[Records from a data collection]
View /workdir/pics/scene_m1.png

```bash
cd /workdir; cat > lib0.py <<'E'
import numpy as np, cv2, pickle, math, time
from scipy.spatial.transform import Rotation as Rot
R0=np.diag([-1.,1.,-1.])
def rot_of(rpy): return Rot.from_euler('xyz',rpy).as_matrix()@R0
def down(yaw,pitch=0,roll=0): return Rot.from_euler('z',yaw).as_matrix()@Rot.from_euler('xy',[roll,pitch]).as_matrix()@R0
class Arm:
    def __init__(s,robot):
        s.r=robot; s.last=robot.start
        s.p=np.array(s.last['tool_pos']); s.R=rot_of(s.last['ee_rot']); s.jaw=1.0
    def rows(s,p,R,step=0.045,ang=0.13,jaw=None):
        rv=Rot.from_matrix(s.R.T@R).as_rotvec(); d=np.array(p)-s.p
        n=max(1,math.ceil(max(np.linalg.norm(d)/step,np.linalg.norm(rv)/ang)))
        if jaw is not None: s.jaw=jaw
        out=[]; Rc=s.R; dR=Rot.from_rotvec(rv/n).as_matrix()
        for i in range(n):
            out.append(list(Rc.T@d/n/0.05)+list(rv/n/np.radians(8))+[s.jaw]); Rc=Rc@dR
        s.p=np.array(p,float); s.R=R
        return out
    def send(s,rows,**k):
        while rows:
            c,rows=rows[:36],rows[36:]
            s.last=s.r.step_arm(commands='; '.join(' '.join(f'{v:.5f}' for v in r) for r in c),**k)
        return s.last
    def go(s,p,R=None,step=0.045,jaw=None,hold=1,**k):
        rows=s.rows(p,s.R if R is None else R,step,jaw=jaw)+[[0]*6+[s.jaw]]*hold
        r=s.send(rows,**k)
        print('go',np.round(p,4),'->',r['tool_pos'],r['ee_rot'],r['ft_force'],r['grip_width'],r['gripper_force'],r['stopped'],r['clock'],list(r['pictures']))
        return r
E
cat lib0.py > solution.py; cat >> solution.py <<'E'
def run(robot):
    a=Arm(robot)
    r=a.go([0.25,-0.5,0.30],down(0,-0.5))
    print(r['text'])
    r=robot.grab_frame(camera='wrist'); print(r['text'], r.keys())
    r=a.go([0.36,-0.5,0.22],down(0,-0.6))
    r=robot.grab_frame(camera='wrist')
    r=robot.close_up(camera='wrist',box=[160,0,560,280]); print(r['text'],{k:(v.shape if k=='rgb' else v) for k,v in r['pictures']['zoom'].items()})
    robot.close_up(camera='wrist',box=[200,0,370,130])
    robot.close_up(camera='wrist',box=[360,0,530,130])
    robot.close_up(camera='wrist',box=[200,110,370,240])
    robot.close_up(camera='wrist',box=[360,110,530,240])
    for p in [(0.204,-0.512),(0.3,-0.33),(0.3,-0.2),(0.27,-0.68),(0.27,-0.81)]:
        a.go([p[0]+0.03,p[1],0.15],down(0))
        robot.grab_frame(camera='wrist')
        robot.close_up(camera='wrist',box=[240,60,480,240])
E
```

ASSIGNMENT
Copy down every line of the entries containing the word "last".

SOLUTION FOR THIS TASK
        s.r=robot; s.last=robot.start
        s.p=np.array(s.last['tool_pos']); s.R=rot_of(s.last['ee_rot']); s.jaw=1.0
            s.last=s.r.step_arm(commands='; '.join(' '.join(f'{v:.5f}' for v in r) for r in c),**k)
        return s.last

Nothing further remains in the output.